You will also generate, review and approve related Qualification/ Validation and technical GMP documents and collate and interpret data such as quality key performance indicators, analytical results/trends.

What you'll do:

• Aligned to the Sterile Manufacturing area, you'll be required to reinforce the quality principles.

• Provide independent assurance of the maintenance of the appropriate quality standards within this area, whilst supporting timely and effective resolution of all quality issues to maintain the critical path of project timelines.

• You will be responsible for making decisions on data supporting commissioning, qualification and validation, participating in raw data reviews and quality approval of critical documents

• Being a Quality specialist, you'll provide leadership and support for internal and external inspection preparations resulting in successful regulatory submissions and approval, overseeing any actions to ensure ongoing compliance.

• Provide expert advice to the area on Good Manufacturing Practice/Good Development Practice/Good Distribution Practice / Good Laboratory Practice within the site, with reference to Good Manufacturing Practice guidelines and regulations.

• Use professional judgement to advise on deviations throughout the project lifecycle and assessment of impact.

• Ensuring compliance with change management processes within your area. You'll actively look for opportunities to identify and lead change and make efficiency savings, influence decisions and deliver results whilst ensuring compliance is maintained appropriately.

• Help deliver Manufacturing Excellence by participating in our Global Lean Framework.

Essential skills and experience required:

• Degree or equivalent professional qualification in a science / technical field such as Pharmacy, Chemistry or Biology.

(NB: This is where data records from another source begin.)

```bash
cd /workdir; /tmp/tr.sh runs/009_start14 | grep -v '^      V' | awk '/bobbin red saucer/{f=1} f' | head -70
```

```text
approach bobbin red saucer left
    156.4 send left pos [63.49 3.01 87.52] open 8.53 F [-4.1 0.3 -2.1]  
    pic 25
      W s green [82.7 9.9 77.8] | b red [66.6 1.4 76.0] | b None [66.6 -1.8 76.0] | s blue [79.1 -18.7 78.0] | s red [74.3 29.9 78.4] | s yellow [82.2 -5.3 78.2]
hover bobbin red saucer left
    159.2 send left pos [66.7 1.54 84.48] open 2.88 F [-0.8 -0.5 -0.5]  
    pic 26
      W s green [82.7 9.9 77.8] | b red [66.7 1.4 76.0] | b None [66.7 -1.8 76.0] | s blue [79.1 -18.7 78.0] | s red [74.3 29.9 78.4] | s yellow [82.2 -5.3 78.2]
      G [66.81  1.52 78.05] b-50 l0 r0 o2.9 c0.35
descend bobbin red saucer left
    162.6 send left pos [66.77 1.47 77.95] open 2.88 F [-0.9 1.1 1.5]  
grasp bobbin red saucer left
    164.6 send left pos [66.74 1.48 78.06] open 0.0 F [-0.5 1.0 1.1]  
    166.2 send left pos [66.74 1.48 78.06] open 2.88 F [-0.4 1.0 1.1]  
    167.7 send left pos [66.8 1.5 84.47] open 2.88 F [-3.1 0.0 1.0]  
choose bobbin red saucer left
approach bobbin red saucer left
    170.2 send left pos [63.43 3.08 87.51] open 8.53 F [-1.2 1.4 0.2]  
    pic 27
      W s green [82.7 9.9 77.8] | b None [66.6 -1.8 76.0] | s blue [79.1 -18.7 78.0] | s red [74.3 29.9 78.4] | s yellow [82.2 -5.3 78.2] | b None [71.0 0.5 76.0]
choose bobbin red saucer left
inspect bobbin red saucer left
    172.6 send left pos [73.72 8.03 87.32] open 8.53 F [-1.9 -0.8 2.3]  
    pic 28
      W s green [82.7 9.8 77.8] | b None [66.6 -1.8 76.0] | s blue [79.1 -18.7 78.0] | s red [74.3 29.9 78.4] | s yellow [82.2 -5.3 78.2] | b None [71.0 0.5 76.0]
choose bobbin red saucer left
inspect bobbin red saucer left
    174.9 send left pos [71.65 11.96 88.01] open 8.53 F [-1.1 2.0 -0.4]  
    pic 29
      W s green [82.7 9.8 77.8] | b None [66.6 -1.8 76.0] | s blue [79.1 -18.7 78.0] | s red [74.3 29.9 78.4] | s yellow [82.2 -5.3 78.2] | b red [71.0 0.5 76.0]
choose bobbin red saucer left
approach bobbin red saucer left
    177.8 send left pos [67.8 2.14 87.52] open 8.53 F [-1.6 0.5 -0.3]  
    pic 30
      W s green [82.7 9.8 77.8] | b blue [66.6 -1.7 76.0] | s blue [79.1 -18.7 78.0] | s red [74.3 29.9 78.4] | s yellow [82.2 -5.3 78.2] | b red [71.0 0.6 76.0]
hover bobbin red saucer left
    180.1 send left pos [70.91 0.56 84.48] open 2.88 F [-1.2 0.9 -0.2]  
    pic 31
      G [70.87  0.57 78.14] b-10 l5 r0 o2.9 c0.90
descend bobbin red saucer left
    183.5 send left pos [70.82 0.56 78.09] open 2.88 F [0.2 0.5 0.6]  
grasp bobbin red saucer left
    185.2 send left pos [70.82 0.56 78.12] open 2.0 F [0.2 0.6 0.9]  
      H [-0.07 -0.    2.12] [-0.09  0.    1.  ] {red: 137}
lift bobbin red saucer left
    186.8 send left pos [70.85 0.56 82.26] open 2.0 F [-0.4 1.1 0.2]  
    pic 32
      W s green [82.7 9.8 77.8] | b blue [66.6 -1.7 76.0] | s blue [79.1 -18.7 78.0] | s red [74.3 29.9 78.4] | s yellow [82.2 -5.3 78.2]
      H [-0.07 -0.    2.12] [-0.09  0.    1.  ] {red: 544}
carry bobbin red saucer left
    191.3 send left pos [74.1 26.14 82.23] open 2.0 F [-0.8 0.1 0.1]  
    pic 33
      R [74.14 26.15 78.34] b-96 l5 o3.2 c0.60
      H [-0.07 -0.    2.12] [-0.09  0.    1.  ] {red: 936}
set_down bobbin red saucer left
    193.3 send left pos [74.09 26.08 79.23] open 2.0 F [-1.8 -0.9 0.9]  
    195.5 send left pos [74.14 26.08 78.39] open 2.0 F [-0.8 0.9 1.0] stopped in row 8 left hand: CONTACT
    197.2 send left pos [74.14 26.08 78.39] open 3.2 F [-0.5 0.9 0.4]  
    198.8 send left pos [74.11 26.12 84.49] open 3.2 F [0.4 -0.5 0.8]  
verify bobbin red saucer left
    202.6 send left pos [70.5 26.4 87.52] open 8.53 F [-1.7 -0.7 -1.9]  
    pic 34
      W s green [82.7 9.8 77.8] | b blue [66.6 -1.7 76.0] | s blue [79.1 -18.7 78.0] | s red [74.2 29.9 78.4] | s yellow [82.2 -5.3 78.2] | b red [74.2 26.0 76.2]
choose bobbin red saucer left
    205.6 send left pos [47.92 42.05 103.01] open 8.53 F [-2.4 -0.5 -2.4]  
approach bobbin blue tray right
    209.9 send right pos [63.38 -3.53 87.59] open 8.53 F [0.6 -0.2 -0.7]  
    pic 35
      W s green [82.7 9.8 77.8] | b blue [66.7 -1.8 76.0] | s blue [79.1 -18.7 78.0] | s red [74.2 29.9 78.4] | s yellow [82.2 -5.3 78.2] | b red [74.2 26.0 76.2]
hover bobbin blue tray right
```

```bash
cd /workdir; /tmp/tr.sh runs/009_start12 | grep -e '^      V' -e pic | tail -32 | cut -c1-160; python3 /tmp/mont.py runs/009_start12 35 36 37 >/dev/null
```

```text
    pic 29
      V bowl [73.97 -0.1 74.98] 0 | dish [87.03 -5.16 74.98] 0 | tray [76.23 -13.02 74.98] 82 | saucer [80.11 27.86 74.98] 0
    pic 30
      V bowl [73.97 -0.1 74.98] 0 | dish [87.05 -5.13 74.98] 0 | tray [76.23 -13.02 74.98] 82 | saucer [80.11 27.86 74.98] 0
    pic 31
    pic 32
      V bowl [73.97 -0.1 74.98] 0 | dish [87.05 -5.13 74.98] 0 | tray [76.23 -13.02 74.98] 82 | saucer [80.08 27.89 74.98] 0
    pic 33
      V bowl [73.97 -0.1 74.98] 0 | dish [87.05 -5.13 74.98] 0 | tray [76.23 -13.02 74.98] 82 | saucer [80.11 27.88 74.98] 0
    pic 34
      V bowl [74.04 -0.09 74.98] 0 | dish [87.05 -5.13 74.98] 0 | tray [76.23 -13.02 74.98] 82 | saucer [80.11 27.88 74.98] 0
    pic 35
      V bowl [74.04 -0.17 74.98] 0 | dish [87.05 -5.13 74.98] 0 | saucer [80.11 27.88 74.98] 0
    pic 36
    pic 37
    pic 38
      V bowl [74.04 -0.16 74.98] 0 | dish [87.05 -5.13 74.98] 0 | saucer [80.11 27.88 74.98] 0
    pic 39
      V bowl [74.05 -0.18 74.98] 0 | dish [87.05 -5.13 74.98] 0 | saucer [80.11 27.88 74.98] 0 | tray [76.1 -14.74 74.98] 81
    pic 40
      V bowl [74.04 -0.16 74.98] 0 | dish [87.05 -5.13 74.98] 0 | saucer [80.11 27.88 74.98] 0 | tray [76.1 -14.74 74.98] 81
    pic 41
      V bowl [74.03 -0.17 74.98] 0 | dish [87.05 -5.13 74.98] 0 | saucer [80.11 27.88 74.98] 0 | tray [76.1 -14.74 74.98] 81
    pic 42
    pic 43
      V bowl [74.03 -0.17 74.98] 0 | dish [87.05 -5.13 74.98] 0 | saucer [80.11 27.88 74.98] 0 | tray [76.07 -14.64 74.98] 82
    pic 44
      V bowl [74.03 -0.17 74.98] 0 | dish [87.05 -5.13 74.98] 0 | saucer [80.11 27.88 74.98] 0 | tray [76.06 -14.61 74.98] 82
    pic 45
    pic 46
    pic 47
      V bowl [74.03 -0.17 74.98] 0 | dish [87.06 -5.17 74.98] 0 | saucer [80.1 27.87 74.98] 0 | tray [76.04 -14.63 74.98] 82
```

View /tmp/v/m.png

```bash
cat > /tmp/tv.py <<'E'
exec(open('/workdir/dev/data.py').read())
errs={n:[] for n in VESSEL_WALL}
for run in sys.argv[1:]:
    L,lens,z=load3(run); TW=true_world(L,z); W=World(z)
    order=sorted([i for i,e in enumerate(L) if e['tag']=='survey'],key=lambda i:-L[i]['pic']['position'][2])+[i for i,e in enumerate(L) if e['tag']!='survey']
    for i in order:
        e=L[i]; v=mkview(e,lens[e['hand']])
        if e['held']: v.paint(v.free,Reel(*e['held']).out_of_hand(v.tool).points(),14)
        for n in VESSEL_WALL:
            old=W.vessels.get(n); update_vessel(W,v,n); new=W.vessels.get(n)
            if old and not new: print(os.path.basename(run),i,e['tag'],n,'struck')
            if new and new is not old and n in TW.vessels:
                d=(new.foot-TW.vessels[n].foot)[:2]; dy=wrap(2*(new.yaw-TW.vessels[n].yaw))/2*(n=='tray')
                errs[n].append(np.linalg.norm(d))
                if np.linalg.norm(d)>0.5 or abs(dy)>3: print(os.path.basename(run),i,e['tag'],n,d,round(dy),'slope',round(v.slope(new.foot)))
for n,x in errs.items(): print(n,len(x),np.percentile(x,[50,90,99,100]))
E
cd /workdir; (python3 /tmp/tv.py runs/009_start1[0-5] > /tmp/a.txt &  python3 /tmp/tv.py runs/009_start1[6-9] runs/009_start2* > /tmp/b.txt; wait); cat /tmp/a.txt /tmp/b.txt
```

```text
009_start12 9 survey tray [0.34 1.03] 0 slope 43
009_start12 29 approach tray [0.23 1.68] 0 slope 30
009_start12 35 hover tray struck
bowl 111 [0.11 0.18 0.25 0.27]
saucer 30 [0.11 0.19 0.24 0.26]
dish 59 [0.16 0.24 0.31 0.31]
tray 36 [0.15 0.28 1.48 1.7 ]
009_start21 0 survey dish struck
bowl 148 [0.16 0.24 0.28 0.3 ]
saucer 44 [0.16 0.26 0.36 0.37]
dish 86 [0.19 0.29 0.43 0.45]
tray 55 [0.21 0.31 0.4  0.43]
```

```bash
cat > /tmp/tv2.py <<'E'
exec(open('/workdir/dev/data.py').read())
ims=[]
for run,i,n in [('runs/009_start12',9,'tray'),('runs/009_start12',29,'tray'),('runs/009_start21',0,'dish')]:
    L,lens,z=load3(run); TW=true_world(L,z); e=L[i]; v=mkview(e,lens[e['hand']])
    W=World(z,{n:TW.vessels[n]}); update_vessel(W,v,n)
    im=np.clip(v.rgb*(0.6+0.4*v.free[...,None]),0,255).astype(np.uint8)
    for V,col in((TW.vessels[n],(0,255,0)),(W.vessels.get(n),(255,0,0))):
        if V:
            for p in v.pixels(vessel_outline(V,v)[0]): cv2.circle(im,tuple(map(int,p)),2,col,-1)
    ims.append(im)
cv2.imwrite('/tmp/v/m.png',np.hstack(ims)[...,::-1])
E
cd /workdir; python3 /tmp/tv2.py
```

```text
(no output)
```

• Have experience in working in a Quality Assurance role within the Pharmaceutical Industry.

• Significant experience in Good Manufacturing/Good Distribution/Good Laboratory practice and/or compliance management.

• Sterile Manufacturing Experience is helpful but not essential.

• A level of technical process understanding, commissioning, qualification and validation experience is desirable

• Knowledge of and application of quality systems, and be confident in the application of Quality Risk Management.

• Knowledge of Computer Validation, GAMP and how systems directly impact business processes throughout the pharmaceutical supply chain

• Awareness /knowledge of regulatory interactions and compliance procedures and ability to apply this in an operations environment.

Why AstraZeneca?

It’s a place to grow a fulfilling and exciting career with constant opportunities resulting from new products, technologies and growing areas like biologics. Our continued growth gives you greater exposure than anywhere else.

Date Posted

Closing Date

AstraZeneca embraces diversity and equality of opportunity.  We are committed to building an inclusive and diverse team representing all backgrounds, with as wide a range of perspectives as possible, and harnessing industry-leading skills.  We believe that the more inclusive we are, the better our work will be.  We welcome and consider applications to join our team from all qualified candidates, regardless of their characteristics.  We comply with all applicable laws and regulations on non-discrimination in employment (and recruitment), as well as work authorization and employment eligibility verification requirements.